This Friday, October 12th, the story of perhaps America's most prolific serial killer will come to big screens across the country.
Here are four things to know before you go and see the powerful film Gosnell: The Trial of America's Biggest Serial Killer:
1. It's fact, not fiction.
The bodies in the basement, the baby feet in jars, the cats in the exam rooms and the blood on the walls—these may seem like descriptions of something out of a horror film, but this is what investigators found when they raided Kermit Gosnell's family planning and abortion clinic in 2010.
The atrocities at Gosnell's clinic were first exposed during an investigation into Gosnell's illegal drug operation. During the raid, instead of drugs they found blood stained furniture and the bodies of babies stashed around the clinic. In the end, there were 47 fully intact preborn remains identified in all.

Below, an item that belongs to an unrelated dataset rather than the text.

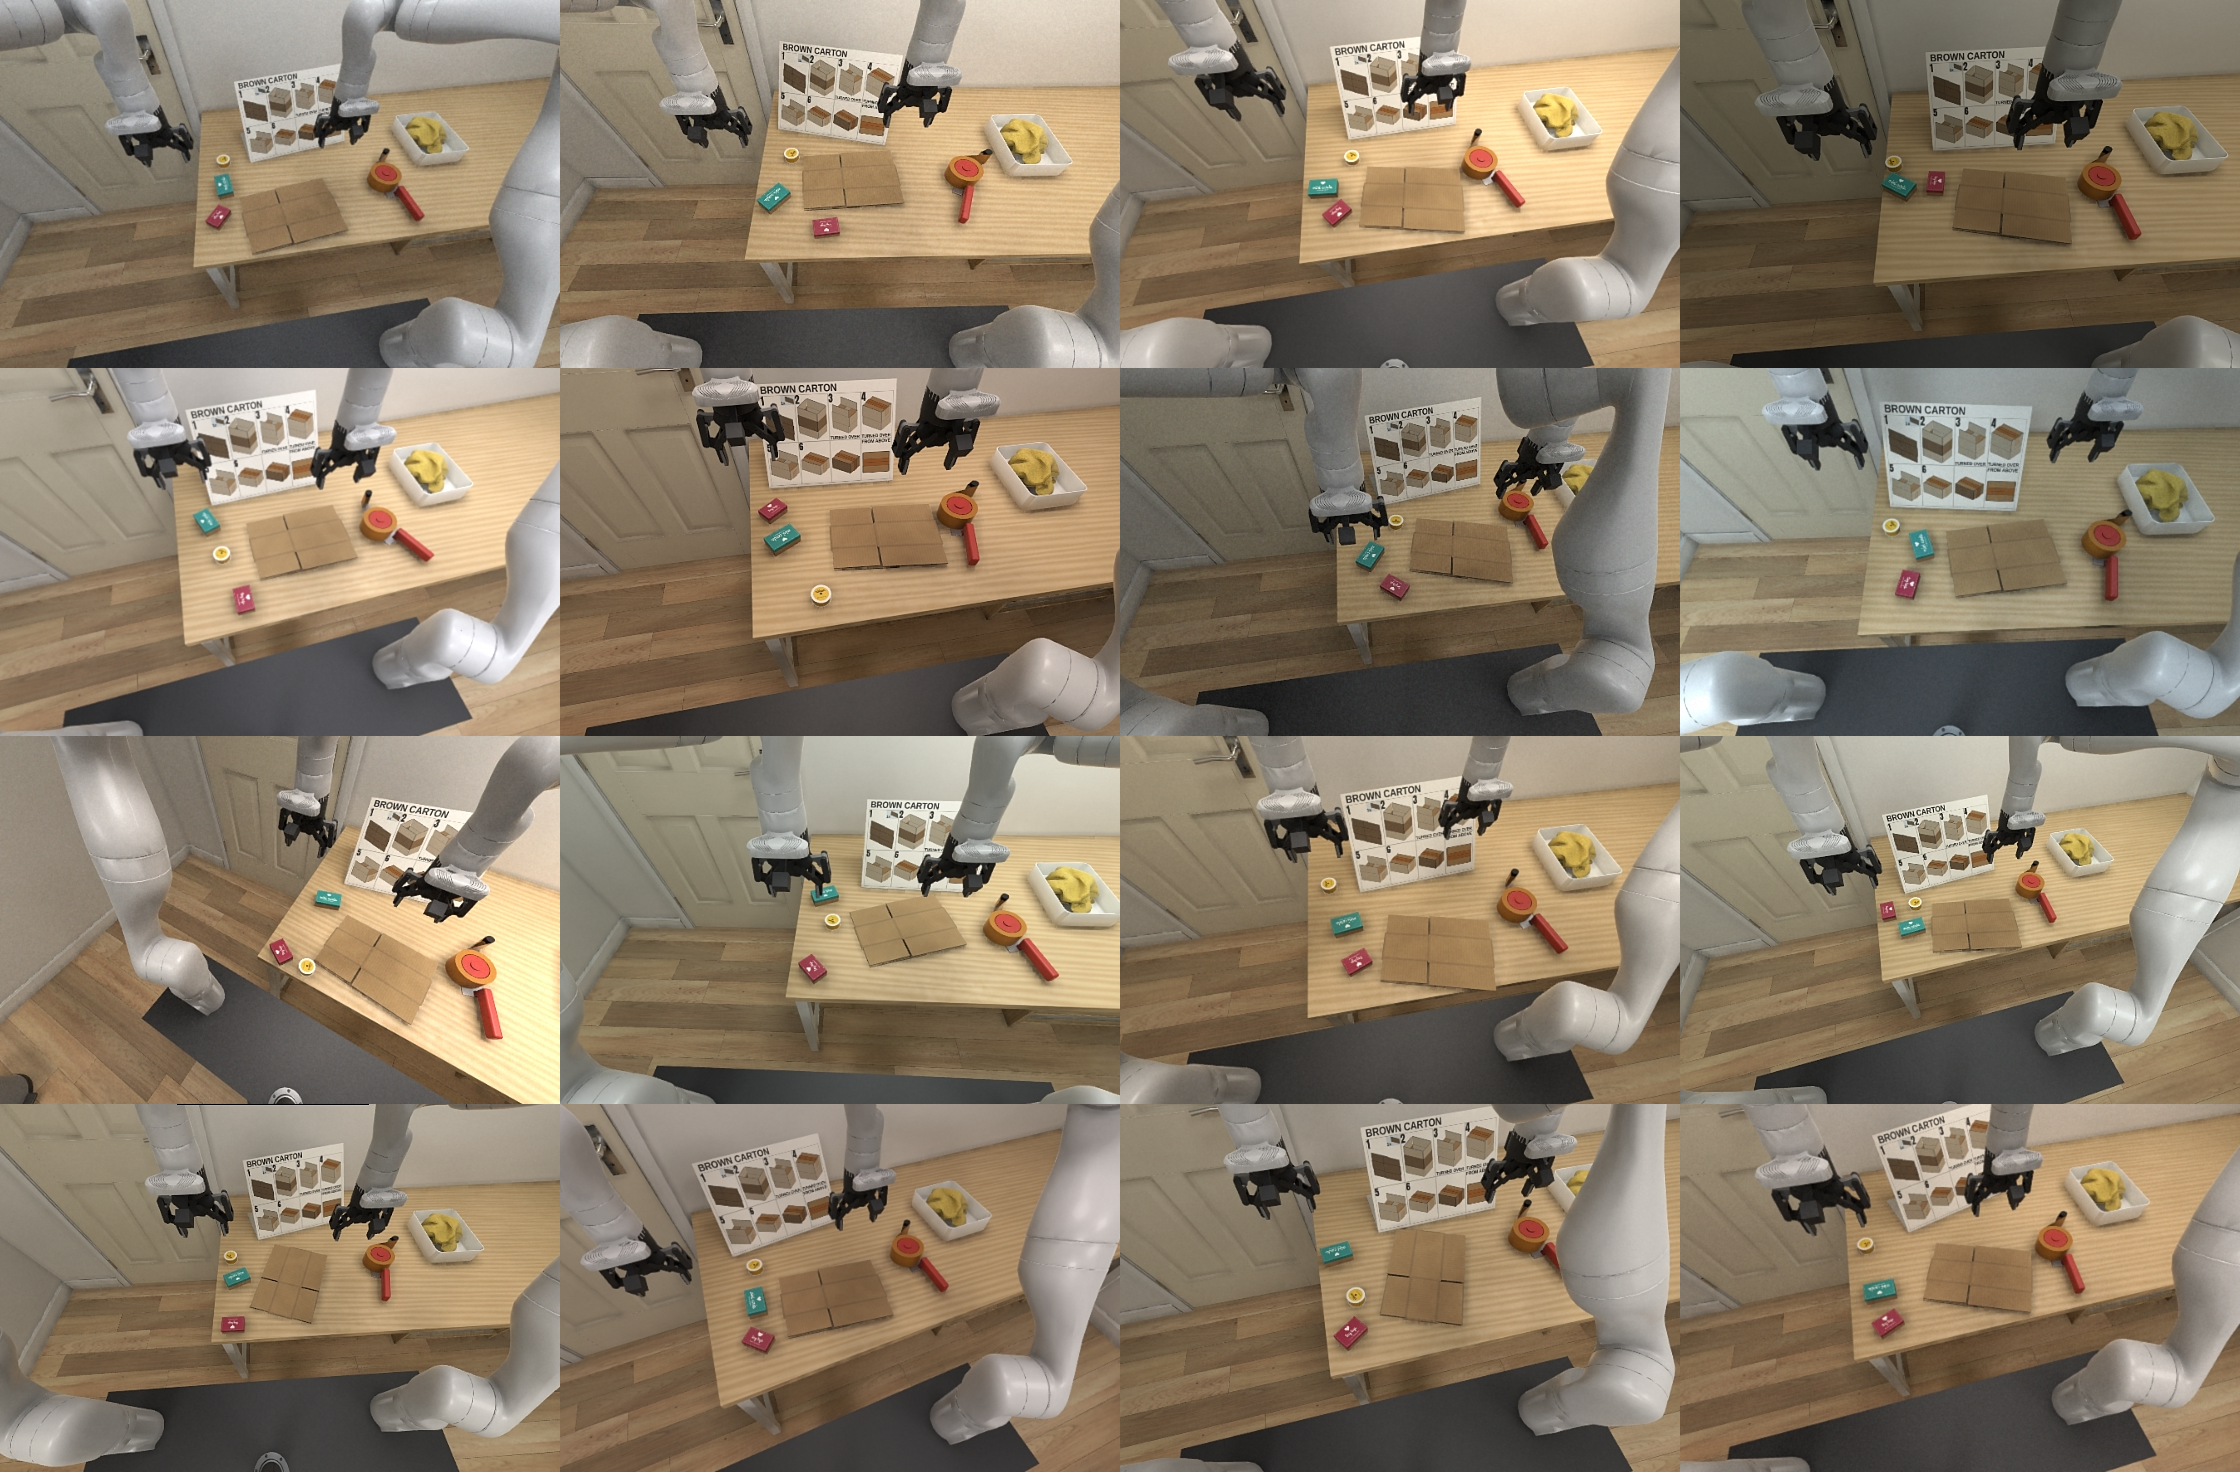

Although abortion is not a crime and stashing the body of an aborted baby is considered a minor offense, authorities discovered that Gosnell was guilty of more, much more. Gosnell wasn't aborting babies at all. He would give women drugs to induce labor and kill the baby after he or she was delivered. To "ensure fetal demise," as Gosnell would say, he would snip the spinal cord of the newborn baby with scissors. A neonatologist testified to the grand jury that the infants would die in immense pain. It was grotesque, barbaric, horrifying and cruel, but this actually happened. For decades, Gosnell was allowed to operate without any interference.
2. It's not preachy, gory or exploitative.
Despite the grim and politically charged subject matter, the producers, to their credit, went above and beyond to keep a mostly neutral stance throughout the film. The facts are what guide the movie and the characters, not an agenda. Nothing was changed in order to make a political statement or "preach" to the audience. The focus of this film was on Gosnell, his crimes and his victims. It was also never gory, nor did it exploit the lives that were lost. For those familiar with Gosnell's crimes, the movie often feel more like a dramatization than a film. This attention to detail made the film better and more powerful.
3. It's not about abortion.
Gosnell is a film about what can happen when an incompetent doctor is allowed to operate without limits or oversight. It's also about government corruption and neglect. We learn that Gosnell's house of horrors was not inspected for nearly 20 years because a former governor of Pennsylvania told the Health Department to stop inspecting abortion clinics. During that time, two women died from botched abortions, other women had their internal organs damaged, and countless babies were deliberately killed. Even when complaints were made, no one investigated or held Gosnell accountable.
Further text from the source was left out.